L'USS Gerald Ford, opérant dans l'est de la Méditerranée et en mer Rouge pour participer aux opérations militaires contre l'Iran, a été touché par un incendie dans « la buanderie principale » le 12 mars.
Deux marins avaient été blessés et le feu avait causé d'importants dégâts à quelque 100 couchettes.

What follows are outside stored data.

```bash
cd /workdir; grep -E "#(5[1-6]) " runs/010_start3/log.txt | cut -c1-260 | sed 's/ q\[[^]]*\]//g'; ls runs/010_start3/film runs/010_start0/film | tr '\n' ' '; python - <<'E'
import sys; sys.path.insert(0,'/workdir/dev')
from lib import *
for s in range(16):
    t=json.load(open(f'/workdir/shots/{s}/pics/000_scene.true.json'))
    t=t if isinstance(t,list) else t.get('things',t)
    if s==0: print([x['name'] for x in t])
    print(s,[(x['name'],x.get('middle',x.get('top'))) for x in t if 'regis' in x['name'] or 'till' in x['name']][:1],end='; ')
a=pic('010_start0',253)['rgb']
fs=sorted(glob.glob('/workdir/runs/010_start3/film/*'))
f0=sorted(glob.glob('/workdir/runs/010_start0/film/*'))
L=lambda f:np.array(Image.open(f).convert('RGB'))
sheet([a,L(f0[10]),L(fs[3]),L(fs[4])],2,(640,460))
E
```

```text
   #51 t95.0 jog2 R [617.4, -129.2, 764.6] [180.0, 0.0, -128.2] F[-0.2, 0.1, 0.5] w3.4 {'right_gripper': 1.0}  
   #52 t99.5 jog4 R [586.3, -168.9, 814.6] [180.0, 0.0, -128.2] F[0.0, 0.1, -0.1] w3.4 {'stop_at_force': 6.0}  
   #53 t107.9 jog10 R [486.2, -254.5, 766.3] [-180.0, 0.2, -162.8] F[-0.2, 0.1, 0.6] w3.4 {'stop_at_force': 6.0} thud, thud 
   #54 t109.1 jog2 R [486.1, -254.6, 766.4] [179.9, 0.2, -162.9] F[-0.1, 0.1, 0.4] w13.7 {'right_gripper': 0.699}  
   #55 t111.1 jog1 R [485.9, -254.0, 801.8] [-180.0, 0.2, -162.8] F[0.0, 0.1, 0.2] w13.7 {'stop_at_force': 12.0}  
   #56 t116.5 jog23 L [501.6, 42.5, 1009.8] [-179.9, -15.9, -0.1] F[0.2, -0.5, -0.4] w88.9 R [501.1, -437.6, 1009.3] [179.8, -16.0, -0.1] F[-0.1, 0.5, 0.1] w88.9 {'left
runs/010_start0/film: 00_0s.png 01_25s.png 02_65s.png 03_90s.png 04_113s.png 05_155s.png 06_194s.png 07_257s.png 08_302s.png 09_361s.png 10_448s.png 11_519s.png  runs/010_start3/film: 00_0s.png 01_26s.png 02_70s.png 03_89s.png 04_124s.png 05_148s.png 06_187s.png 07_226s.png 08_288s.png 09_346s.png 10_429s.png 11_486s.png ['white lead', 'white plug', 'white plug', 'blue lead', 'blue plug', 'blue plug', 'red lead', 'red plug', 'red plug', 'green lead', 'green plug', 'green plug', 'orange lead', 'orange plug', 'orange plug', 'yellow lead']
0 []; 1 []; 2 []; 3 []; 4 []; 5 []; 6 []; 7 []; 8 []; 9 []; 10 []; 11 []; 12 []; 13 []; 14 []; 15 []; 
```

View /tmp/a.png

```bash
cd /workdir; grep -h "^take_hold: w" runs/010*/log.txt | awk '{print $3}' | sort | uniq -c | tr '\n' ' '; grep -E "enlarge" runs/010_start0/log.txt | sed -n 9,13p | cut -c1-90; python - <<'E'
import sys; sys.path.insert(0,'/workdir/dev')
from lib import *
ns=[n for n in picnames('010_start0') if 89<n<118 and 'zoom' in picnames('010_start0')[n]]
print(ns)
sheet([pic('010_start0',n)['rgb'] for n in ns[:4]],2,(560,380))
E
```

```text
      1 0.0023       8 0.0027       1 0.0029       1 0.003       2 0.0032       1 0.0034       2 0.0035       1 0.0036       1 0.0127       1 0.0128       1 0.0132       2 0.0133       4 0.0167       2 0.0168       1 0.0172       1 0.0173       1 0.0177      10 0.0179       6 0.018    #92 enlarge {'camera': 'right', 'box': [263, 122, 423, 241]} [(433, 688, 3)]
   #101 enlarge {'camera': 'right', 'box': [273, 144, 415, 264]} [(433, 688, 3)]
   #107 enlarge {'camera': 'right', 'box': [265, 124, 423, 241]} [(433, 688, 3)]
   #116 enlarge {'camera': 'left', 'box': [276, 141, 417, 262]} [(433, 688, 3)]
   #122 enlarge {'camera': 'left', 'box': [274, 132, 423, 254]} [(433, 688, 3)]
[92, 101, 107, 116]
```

La Navy a déclaré jeudi qu'une « enquête était en cours ».
Les États-Unis et Israël ont lancé une vaste campagne aérienne contre l’Iran le 28 février, après un important renforcement militaire américain au Moyen-Orient qui incluait l'USS Gerald Ford - en mer depuis neuf mois - et un autre porte-avions, l'Abraham Lincoln.
Les deux porte-avions ont joué un rôle-clé dans les opérations en Iran, et le retrait du Ford à la mi-mars a laissé un vide pour les forces américaines engagées contre l'Iran, les dizaines d'avions de combat qu'il transportait ayant contribué à plus de deux semaines de bombardements.